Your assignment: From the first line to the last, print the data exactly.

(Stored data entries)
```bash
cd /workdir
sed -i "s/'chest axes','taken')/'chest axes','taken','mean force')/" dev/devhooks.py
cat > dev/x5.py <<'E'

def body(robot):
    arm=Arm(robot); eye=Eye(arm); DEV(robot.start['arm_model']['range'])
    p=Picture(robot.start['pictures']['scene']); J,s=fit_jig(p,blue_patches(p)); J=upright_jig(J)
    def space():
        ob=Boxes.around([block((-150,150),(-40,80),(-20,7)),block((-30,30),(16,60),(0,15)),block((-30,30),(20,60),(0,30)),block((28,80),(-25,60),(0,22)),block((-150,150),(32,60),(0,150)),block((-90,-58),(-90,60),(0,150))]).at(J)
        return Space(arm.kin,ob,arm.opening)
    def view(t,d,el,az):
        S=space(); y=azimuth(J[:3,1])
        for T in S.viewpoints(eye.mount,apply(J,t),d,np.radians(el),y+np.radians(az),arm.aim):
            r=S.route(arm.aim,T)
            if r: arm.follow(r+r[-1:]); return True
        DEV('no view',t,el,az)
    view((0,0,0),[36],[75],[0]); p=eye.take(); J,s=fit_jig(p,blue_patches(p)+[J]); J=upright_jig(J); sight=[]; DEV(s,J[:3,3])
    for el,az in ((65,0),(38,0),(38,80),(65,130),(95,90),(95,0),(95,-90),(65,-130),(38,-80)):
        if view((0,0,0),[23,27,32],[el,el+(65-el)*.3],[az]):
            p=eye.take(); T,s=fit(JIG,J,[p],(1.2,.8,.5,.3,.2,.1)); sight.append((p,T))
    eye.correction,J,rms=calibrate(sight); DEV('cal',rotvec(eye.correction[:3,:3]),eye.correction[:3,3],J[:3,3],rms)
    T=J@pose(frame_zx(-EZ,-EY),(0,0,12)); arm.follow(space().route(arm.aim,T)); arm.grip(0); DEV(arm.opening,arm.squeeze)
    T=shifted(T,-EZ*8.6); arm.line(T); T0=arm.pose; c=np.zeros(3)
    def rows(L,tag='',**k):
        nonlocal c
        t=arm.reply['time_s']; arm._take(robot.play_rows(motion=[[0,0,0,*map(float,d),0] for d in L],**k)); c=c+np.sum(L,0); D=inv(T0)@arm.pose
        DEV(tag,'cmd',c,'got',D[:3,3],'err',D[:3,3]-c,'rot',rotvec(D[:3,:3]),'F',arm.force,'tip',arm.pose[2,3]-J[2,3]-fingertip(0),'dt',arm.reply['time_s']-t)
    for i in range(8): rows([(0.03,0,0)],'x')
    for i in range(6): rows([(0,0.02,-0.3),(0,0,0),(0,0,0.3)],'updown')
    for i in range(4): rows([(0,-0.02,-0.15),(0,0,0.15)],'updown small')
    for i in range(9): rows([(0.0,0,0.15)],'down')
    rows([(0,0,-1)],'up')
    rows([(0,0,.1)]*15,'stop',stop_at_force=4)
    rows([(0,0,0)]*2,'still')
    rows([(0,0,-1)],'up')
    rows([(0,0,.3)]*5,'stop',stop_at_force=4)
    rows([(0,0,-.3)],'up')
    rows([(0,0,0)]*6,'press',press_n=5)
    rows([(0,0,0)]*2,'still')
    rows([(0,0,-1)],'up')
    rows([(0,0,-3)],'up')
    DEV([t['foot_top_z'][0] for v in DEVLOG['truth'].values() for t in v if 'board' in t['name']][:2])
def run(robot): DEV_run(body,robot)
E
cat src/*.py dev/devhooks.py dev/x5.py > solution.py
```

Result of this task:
```bash
cd /workdir
sed -i "s/'chest axes','taken')/'chest axes','taken','mean force')/" dev/devhooks.py
cat > dev/x5.py <<'E'

def body(robot):
    arm=Arm(robot); eye=Eye(arm); DEV(robot.start['arm_model']['range'])
    p=Picture(robot.start['pictures']['scene']); J,s=fit_jig(p,blue_patches(p)); J=upright_jig(J)
    def space():
        ob=Boxes.around([block((-150,150),(-40,80),(-20,7)),block((-30,30),(16,60),(0,15)),block((-30,30),(20,60),(0,30)),block((28,80),(-25,60),(0,22)),block((-150,150),(32,60),(0,150)),block((-90,-58),(-90,60),(0,150))]).at(J)
        return Space(arm.kin,ob,arm.opening)
    def view(t,d,el,az):
        S=space(); y=azimuth(J[:3,1])
        for T in S.viewpoints(eye.mount,apply(J,t),d,np.radians(el),y+np.radians(az),arm.aim):
            r=S.route(arm.aim,T)
            if r: arm.follow(r+r[-1:]); return True
        DEV('no view',t,el,az)
    view((0,0,0),[36],[75],[0]); p=eye.take(); J,s=fit_jig(p,blue_patches(p)+[J]); J=upright_jig(J); sight=[]; DEV(s,J[:3,3])
    for el,az in ((65,0),(38,0),(38,80),(65,130),(95,90),(95,0),(95,-90),(65,-130),(38,-80)):
        if view((0,0,0),[23,27,32],[el,el+(65-el)*.3],[az]):
            p=eye.take(); T,s=fit(JIG,J,[p],(1.2,.8,.5,.3,.2,.1)); sight.append((p,T))
    eye.correction,J,rms=calibrate(sight); DEV('cal',rotvec(eye.correction[:3,:3]),eye.correction[:3,3],J[:3,3],rms)
    T=J@pose(frame_zx(-EZ,-EY),(0,0,12)); arm.follow(space().route(arm.aim,T)); arm.grip(0); DEV(arm.opening,arm.squeeze)
    T=shifted(T,-EZ*8.6); arm.line(T); T0=arm.pose; c=np.zeros(3)
    def rows(L,tag='',**k):
        nonlocal c
        t=arm.reply['time_s']; arm._take(robot.play_rows(motion=[[0,0,0,*map(float,d),0] for d in L],**k)); c=c+np.sum(L,0); D=inv(T0)@arm.pose
        DEV(tag,'cmd',c,'got',D[:3,3],'err',D[:3,3]-c,'rot',rotvec(D[:3,:3]),'F',arm.force,'tip',arm.pose[2,3]-J[2,3]-fingertip(0),'dt',arm.reply['time_s']-t)
    for i in range(8): rows([(0.03,0,0)],'x')
    for i in range(6): rows([(0,0.02,-0.3),(0,0,0),(0,0,0.3)],'updown')
    for i in range(4): rows([(0,-0.02,-0.15),(0,0,0.15)],'updown small')
    for i in range(9): rows([(0.0,0,0.15)],'down')
    rows([(0,0,-1)],'up')
    rows([(0,0,.1)]*15,'stop',stop_at_force=4)
    rows([(0,0,0)]*2,'still')
    rows([(0,0,-1)],'up')
    rows([(0,0,.3)]*5,'stop',stop_at_force=4)
    rows([(0,0,-.3)],'up')
    rows([(0,0,0)]*6,'press',press_n=5)
    rows([(0,0,0)]*2,'still')
    rows([(0,0,-1)],'up')
    rows([(0,0,-3)],'up')
    DEV([t['foot_top_z'][0] for v in DEVLOG['truth'].values() for t in v if 'board' in t['name']][:2])
def run(robot): DEV_run(body,robot)
E
cat src/*.py dev/devhooks.py dev/x5.py > solution.py
```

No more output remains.